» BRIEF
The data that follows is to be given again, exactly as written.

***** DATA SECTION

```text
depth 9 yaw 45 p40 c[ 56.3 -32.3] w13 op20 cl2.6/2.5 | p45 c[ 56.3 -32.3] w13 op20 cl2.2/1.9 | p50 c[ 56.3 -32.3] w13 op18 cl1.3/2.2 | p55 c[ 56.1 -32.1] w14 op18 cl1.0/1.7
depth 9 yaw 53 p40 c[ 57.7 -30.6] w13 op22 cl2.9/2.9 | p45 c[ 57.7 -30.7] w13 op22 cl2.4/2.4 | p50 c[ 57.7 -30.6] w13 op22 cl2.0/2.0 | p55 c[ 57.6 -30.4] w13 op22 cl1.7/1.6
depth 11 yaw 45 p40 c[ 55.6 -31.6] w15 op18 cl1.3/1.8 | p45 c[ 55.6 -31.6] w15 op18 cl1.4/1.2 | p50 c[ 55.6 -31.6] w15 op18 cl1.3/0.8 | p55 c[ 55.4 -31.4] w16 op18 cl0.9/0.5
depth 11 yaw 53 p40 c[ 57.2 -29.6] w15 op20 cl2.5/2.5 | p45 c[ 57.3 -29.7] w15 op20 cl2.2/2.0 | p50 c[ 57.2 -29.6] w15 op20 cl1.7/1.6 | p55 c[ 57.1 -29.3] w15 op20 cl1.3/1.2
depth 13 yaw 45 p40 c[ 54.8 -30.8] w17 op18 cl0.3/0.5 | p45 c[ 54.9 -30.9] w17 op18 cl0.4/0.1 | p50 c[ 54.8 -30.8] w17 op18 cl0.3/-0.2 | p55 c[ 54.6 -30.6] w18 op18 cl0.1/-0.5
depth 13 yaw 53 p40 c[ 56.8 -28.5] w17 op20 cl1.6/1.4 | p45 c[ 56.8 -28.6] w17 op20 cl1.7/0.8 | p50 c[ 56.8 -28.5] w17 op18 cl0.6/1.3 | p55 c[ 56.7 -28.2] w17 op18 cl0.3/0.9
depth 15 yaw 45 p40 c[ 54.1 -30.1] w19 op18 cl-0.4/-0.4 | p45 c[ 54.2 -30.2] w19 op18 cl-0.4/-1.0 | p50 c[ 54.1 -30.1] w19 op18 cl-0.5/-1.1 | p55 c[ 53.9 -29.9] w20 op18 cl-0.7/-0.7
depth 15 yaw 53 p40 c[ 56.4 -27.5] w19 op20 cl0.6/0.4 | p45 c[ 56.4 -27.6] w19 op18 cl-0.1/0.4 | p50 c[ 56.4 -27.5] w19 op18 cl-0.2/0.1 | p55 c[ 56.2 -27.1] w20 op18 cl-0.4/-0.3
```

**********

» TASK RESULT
```text
depth 9 yaw 45 p40 c[ 56.3 -32.3] w13 op20 cl2.6/2.5 | p45 c[ 56.3 -32.3] w13 op20 cl2.2/1.9 | p50 c[ 56.3 -32.3] w13 op18 cl1.3/2.2 | p55 c[ 56.1 -32.1] w14 op18 cl1.0/1.7
depth 9 yaw 53 p40 c[ 57.7 -30.6] w13 op22 cl2.9/2.9 | p45 c[ 57.7 -30.7] w13 op22 cl2.4/2.4 | p50 c[ 57.7 -30.6] w13 op22 cl2.0/2.0 | p55 c[ 57.6 -30.4] w13 op22 cl1.7/1.6
depth 11 yaw 45 p40 c[ 55.6 -31.6] w15 op18 cl1.3/1.8 | p45 c[ 55.6 -31.6] w15 op18 cl1.4/1.2 | p50 c[ 55.6 -31.6] w15 op18 cl1.3/0.8 | p55 c[ 55.4 -31.4] w16 op18 cl0.9/0.5
depth 11 yaw 53 p40 c[ 57.2 -29.6] w15 op20 cl2.5/2.5 | p45 c[ 57.3 -29.7] w15 op20 cl2.2/2.0 | p50 c[ 57.2 -29.6] w15 op20 cl1.7/1.6 | p55 c[ 57.1 -29.3] w15 op20 cl1.3/1.2
depth 13 yaw 45 p40 c[ 54.8 -30.8] w17 op18 cl0.3/0.5 | p45 c[ 54.9 -30.9] w17 op18 cl0.4/0.1 | p50 c[ 54.8 -30.8] w17 op18 cl0.3/-0.2 | p55 c[ 54.6 -30.6] w18 op18 cl0.1/-0.5
depth 13 yaw 53 p40 c[ 56.8 -28.5] w17 op20 cl1.6/1.4 | p45 c[ 56.8 -28.6] w17 op20 cl1.7/0.8 | p50 c[ 56.8 -28.5] w17 op18 cl0.6/1.3 | p55 c[ 56.7 -28.2] w17 op18 cl0.3/0.9
depth 15 yaw 45 p40 c[ 54.1 -30.1] w19 op18 cl-0.4/-0.4 | p45 c[ 54.2 -30.2] w19 op18 cl-0.4/-1.0 | p50 c[ 54.1 -30.1] w19 op18 cl-0.5/-1.1 | p55 c[ 53.9 -29.9] w20 op18 cl-0.7/-0.7
depth 15 yaw 53 p40 c[ 56.4 -27.5] w19 op20 cl0.6/0.4 | p45 c[ 56.4 -27.6] w19 op18 cl-0.1/0.4 | p50 c[ 56.4 -27.5] w19 op18 cl-0.2/0.1 | p55 c[ 56.2 -27.1] w20 op18 cl-0.4/-0.3
```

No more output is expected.